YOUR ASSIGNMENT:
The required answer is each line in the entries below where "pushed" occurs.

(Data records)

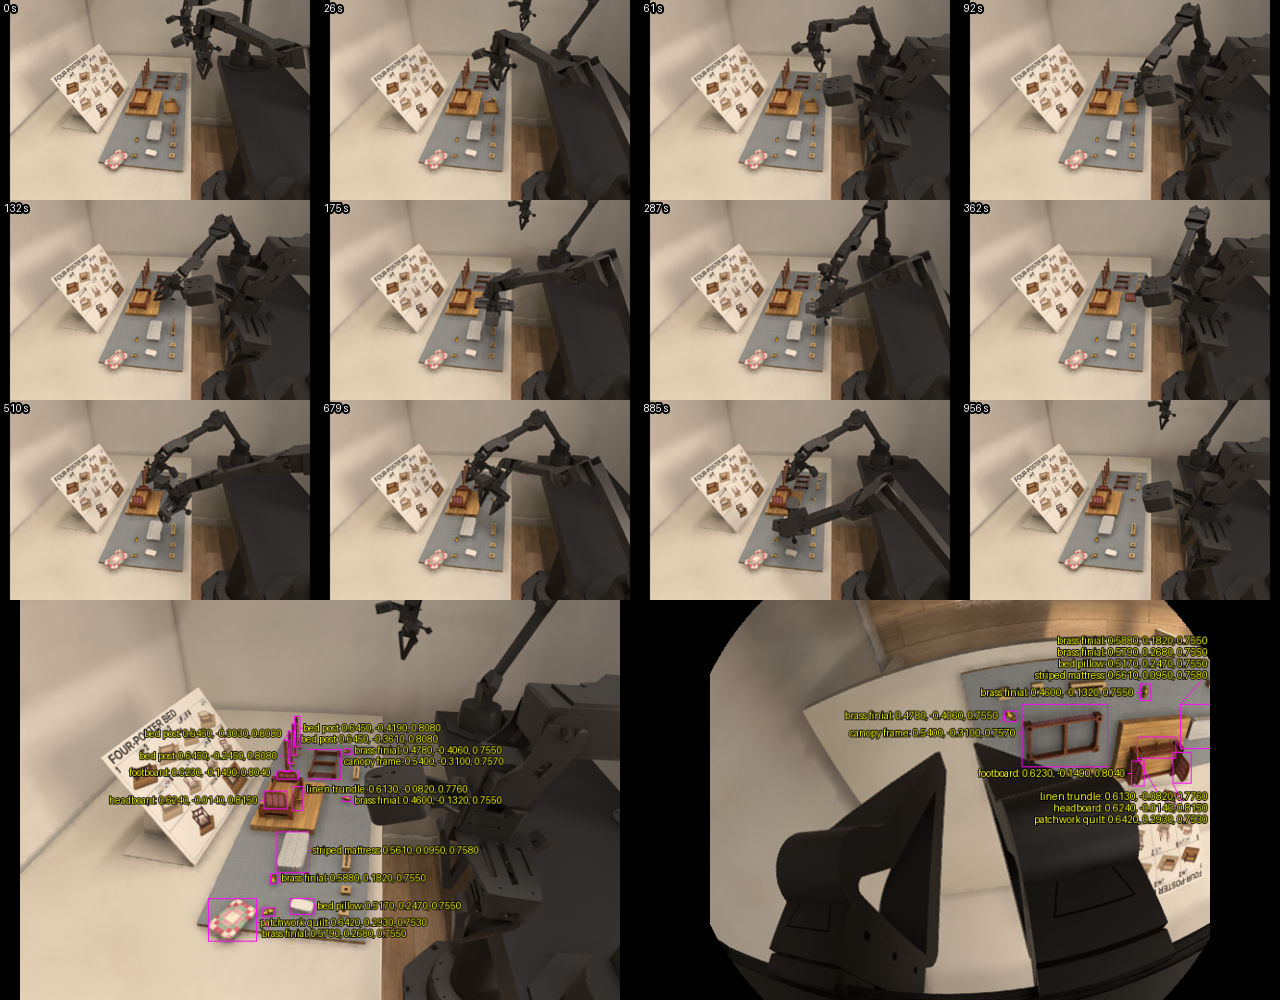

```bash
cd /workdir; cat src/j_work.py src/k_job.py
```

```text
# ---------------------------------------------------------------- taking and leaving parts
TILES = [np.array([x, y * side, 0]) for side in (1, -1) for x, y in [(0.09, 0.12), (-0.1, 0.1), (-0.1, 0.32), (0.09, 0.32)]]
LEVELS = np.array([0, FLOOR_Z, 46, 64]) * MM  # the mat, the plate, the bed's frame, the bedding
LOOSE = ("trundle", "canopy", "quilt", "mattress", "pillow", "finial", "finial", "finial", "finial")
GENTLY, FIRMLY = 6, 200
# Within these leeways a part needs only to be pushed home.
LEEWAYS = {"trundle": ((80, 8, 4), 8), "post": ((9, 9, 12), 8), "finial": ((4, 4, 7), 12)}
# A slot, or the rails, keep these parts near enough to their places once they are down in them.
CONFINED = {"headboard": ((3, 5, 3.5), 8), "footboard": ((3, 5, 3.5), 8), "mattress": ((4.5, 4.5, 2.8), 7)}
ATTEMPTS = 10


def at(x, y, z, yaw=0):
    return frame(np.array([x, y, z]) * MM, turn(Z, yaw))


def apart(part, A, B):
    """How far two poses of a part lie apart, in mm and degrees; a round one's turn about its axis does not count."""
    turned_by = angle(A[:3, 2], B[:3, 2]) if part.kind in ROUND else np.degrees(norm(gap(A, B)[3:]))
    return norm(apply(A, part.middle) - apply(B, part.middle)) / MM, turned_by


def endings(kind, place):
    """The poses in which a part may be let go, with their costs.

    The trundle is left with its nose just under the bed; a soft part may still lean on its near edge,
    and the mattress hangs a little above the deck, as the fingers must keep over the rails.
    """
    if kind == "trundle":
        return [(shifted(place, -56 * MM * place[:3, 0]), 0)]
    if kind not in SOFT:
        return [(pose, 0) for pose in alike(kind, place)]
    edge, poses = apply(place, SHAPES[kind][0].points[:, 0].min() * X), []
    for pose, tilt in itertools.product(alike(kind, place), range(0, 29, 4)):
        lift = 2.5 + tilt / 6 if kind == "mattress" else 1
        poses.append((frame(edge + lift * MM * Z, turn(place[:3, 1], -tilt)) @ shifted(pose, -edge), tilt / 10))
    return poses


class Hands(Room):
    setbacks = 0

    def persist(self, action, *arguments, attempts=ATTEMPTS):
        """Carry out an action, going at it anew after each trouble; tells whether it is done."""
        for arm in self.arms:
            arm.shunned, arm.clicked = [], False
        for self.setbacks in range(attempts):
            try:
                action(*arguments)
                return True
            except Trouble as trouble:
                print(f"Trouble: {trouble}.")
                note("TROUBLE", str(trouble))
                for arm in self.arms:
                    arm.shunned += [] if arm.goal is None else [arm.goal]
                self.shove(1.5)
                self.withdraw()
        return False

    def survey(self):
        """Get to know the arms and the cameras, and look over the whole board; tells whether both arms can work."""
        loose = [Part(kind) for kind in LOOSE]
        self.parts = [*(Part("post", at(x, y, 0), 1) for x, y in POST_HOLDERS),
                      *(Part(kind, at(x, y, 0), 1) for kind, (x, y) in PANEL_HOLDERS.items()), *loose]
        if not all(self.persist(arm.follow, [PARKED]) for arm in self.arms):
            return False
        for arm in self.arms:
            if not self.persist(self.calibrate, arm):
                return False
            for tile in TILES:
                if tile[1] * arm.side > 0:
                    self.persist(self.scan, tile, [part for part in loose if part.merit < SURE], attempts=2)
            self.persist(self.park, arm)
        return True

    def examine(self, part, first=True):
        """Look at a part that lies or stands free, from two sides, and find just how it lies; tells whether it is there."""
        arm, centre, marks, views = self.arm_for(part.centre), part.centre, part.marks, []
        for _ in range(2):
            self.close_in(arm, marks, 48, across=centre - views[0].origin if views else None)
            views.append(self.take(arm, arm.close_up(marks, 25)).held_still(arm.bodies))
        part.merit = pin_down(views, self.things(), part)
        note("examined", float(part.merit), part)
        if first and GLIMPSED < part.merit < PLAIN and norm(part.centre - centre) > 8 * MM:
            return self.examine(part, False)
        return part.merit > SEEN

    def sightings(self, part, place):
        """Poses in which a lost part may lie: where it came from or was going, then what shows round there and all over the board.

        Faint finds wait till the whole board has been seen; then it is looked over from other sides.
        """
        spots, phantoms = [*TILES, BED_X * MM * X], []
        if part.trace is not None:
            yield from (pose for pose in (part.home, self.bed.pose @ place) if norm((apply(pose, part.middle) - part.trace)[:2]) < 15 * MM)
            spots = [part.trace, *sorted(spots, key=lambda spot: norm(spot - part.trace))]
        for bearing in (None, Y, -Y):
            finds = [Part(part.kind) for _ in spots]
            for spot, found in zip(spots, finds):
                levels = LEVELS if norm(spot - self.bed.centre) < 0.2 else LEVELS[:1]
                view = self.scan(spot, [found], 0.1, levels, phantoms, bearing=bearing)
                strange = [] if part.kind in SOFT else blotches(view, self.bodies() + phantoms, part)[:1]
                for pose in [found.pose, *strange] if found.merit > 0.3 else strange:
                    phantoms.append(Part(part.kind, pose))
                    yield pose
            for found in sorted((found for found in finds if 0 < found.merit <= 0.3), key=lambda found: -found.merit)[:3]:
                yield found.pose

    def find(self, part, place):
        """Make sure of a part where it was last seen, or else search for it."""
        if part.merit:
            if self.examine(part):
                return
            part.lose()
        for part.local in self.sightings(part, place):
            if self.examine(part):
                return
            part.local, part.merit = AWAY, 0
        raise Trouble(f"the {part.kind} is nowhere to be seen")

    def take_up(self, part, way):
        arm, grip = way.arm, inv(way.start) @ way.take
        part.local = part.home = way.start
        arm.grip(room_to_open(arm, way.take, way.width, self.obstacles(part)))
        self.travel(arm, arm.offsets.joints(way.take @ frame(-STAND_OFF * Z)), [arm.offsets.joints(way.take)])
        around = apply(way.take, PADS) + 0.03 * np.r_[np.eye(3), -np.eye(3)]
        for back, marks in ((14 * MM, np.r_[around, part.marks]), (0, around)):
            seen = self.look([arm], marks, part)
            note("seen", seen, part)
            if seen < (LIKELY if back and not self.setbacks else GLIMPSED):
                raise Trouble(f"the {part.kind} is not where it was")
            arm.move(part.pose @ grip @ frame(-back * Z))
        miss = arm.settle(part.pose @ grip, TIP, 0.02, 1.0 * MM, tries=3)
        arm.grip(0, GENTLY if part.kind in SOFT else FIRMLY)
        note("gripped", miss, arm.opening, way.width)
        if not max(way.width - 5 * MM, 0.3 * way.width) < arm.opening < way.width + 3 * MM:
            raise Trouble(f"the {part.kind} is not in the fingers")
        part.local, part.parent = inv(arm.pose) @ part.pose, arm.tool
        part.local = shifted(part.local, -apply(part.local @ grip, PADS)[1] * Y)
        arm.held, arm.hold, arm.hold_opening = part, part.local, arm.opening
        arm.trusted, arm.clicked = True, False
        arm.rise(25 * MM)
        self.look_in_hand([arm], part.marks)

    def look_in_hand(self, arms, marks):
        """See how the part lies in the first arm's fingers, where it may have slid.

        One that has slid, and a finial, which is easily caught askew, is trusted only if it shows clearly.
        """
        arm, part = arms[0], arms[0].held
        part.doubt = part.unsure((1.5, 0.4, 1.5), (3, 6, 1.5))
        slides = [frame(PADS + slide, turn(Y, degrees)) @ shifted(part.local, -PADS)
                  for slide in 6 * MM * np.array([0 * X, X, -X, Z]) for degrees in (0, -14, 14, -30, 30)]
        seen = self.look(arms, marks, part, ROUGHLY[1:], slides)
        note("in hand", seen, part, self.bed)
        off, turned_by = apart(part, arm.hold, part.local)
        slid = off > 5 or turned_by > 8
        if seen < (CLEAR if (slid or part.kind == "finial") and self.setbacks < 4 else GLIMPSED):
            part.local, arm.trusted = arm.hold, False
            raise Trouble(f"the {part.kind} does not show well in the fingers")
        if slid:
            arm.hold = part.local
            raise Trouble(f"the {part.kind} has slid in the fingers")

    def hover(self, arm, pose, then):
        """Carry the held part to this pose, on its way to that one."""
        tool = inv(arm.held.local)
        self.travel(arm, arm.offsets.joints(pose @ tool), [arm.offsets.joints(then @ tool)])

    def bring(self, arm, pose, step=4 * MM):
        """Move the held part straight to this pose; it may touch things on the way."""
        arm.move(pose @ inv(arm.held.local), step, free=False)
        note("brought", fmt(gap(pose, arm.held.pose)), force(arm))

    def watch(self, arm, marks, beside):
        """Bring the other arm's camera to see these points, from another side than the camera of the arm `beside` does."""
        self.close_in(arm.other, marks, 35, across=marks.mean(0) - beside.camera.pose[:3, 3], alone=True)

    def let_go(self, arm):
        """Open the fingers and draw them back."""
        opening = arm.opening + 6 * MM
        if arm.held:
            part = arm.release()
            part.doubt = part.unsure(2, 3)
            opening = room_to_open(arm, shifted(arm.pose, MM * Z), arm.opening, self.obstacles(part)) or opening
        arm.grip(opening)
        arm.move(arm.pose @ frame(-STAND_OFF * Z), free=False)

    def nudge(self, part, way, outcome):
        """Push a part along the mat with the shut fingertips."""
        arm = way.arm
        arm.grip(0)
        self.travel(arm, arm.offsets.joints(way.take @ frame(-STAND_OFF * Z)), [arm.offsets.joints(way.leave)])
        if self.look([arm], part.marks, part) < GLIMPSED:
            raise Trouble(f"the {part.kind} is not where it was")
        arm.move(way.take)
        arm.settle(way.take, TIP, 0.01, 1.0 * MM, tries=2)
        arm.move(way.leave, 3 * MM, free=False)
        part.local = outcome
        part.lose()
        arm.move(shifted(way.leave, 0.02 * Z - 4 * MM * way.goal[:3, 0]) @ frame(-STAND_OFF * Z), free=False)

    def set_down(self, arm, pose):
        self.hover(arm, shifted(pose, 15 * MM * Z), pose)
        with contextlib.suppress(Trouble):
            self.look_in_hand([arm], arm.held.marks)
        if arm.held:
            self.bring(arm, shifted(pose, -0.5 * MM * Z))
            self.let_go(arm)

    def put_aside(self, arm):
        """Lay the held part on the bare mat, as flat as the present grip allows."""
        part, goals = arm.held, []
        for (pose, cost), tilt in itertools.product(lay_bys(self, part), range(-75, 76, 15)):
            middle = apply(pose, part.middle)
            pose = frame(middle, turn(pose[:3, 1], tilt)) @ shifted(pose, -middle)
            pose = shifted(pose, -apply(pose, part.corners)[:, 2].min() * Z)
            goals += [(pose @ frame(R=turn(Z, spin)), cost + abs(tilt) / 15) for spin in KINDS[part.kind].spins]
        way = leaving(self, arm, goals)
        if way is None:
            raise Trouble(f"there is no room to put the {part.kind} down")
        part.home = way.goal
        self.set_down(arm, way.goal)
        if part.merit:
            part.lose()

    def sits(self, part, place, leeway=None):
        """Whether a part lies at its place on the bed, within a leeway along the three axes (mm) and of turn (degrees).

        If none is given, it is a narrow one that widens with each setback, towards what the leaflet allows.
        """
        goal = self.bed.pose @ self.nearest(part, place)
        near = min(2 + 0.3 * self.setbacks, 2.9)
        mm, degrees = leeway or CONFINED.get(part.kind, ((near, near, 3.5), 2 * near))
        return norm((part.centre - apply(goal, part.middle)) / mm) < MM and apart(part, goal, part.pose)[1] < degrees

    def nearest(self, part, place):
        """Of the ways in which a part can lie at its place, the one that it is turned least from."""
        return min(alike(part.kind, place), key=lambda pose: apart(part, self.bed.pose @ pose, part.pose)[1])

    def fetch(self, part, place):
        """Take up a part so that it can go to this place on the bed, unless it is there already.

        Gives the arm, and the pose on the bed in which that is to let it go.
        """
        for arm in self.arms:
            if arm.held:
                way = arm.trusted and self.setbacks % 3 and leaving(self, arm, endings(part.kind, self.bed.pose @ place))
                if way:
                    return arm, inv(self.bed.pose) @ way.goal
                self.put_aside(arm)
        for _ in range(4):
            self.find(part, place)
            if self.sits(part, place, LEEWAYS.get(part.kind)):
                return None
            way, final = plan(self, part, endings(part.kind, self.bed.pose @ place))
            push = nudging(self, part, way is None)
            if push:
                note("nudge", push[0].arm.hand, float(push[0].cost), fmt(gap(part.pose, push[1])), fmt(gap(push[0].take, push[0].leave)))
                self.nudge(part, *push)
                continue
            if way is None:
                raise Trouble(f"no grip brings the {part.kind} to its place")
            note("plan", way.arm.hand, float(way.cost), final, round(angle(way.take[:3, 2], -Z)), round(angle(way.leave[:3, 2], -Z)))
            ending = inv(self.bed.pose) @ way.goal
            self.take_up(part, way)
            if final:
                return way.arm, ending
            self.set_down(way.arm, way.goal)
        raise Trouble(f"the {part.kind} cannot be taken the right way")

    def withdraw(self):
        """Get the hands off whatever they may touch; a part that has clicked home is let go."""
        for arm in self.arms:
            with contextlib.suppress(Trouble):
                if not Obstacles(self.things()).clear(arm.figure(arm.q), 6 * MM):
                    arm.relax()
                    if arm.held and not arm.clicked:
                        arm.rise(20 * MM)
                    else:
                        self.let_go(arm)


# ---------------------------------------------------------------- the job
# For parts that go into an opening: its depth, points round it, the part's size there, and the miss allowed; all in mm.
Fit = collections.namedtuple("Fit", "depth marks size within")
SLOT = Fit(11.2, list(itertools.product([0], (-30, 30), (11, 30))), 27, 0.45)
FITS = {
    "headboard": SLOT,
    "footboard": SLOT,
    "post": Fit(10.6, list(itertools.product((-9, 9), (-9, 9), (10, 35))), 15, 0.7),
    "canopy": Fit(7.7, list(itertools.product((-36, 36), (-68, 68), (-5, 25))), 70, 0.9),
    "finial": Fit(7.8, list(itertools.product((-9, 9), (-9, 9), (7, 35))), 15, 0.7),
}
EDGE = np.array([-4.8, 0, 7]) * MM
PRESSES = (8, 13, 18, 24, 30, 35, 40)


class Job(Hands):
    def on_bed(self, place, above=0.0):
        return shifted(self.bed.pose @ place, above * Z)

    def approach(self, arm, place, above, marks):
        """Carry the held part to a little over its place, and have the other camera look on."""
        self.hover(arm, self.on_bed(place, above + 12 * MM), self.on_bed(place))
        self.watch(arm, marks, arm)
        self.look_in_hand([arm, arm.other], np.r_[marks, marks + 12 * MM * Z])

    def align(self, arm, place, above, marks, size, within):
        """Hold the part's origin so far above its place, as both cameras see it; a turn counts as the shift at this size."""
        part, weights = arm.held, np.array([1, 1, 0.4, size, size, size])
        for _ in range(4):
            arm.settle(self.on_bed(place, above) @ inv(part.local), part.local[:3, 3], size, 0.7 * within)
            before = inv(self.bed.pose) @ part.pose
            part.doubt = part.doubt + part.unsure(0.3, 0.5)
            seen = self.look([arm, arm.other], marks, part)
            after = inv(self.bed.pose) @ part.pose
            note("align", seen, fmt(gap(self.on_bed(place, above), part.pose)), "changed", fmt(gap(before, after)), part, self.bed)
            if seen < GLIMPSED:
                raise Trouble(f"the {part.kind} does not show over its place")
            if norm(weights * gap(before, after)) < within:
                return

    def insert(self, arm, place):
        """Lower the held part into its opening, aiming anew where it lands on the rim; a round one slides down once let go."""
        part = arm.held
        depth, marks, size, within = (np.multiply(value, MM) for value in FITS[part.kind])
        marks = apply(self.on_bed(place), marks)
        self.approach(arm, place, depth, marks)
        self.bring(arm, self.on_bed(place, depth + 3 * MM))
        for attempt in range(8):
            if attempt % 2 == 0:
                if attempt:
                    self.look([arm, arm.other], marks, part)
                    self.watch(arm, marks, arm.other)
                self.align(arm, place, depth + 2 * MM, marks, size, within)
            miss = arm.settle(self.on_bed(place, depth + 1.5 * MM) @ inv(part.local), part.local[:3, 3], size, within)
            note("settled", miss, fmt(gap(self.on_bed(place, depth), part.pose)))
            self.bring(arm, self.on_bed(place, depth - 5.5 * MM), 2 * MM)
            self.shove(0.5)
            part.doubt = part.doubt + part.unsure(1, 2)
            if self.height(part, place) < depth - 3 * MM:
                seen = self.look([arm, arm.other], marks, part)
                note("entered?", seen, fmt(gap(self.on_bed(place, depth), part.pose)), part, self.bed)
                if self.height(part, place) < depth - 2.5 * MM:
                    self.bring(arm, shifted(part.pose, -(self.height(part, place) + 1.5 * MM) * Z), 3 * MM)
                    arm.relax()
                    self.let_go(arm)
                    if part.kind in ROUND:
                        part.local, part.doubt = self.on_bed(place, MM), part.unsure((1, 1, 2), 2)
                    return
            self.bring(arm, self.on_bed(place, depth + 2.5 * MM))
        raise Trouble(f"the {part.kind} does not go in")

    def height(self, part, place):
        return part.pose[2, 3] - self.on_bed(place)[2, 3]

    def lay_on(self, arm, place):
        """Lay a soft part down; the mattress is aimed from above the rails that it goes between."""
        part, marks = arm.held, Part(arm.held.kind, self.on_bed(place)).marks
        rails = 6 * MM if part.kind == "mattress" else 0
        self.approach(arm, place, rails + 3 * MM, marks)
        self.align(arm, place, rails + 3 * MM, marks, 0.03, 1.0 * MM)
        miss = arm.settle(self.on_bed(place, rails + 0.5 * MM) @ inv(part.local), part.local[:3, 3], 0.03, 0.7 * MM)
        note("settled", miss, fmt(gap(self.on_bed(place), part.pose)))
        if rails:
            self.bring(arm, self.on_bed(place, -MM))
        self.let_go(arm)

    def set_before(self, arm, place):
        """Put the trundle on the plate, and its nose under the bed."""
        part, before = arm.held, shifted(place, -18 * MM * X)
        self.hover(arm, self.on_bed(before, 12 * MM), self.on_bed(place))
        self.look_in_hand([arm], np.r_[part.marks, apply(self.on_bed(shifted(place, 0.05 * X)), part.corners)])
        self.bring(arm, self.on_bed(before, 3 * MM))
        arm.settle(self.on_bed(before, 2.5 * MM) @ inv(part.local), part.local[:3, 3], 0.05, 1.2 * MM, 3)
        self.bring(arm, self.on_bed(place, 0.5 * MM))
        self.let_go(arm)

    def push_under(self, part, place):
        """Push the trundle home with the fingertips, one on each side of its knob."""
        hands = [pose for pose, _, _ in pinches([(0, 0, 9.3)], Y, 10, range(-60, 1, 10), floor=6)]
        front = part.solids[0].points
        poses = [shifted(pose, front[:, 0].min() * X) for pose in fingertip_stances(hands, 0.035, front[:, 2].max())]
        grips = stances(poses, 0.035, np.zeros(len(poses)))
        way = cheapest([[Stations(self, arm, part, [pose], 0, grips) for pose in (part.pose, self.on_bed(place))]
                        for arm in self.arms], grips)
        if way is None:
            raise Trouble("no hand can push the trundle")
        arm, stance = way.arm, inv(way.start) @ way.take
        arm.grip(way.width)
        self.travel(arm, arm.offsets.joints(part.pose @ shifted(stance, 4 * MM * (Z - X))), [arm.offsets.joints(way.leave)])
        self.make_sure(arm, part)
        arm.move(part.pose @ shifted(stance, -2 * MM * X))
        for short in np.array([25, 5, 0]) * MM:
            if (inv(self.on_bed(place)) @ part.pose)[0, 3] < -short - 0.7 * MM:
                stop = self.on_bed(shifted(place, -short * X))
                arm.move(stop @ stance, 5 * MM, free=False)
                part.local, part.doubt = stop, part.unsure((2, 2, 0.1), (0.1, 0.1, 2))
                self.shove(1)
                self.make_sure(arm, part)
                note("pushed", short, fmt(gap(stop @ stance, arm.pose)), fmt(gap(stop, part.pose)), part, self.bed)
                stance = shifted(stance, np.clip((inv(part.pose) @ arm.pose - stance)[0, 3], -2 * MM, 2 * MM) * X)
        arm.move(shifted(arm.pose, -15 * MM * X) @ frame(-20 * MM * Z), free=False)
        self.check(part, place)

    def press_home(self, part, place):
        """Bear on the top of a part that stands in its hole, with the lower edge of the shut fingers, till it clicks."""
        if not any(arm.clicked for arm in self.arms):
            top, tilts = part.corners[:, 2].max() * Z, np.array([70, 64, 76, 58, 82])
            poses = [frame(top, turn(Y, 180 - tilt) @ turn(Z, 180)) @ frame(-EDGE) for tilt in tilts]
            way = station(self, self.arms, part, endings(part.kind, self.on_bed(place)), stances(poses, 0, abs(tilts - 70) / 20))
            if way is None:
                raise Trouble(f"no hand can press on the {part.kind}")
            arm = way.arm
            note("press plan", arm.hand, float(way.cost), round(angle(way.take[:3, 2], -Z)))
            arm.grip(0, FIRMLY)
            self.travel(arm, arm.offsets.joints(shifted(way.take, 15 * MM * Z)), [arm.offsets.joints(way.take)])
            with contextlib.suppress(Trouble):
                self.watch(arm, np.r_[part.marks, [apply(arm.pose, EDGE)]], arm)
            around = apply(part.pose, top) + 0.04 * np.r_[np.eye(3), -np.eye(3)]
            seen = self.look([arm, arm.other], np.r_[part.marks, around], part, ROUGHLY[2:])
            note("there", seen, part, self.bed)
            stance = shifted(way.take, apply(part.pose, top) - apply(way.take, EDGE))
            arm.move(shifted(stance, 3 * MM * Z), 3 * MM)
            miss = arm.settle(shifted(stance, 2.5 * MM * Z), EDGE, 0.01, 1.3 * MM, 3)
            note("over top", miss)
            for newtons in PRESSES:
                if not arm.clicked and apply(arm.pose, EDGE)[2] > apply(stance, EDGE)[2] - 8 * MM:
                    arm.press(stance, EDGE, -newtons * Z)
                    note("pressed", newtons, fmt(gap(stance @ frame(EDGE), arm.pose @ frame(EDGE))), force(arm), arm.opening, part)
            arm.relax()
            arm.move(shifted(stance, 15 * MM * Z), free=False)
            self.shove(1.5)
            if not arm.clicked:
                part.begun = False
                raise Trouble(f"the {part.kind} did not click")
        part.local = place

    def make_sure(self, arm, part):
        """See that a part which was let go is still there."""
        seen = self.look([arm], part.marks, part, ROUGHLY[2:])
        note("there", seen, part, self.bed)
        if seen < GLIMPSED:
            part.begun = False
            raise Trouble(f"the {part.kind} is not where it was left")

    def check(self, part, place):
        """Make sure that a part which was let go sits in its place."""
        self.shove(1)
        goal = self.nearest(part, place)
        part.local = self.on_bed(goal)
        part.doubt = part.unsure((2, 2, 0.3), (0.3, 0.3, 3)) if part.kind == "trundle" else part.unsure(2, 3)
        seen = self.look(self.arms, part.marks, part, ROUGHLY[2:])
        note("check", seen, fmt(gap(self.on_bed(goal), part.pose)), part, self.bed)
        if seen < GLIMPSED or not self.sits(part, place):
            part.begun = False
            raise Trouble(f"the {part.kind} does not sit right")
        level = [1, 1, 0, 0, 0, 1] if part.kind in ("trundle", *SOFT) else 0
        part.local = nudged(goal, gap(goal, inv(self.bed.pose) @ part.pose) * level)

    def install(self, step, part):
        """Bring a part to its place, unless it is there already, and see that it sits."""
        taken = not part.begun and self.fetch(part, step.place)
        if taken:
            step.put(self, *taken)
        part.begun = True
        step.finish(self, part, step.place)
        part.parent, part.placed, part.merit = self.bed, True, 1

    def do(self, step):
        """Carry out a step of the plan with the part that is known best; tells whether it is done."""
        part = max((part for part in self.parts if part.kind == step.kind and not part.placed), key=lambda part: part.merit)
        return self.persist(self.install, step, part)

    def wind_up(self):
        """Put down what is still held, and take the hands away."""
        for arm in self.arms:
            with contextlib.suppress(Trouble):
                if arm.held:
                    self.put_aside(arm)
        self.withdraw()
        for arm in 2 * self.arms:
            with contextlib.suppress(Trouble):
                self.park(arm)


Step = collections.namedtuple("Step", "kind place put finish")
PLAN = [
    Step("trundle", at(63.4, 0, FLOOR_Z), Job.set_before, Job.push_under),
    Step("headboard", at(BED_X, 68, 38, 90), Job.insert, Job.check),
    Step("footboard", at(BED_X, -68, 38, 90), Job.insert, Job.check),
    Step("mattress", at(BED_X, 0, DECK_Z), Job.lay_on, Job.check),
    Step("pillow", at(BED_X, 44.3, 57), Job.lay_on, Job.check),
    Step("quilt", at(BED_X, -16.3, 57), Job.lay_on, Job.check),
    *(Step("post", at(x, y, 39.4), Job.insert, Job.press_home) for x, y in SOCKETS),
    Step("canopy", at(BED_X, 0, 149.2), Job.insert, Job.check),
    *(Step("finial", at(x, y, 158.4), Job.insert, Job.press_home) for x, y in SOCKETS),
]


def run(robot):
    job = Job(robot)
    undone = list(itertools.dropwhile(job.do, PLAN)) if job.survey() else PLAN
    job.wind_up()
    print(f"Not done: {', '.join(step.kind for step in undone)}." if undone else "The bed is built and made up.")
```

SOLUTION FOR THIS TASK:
# Within these leeways a part needs only to be pushed home.
                note("pushed", short, fmt(gap(stop @ stance, arm.pose)), fmt(gap(stop, part.pose)), part, self.bed)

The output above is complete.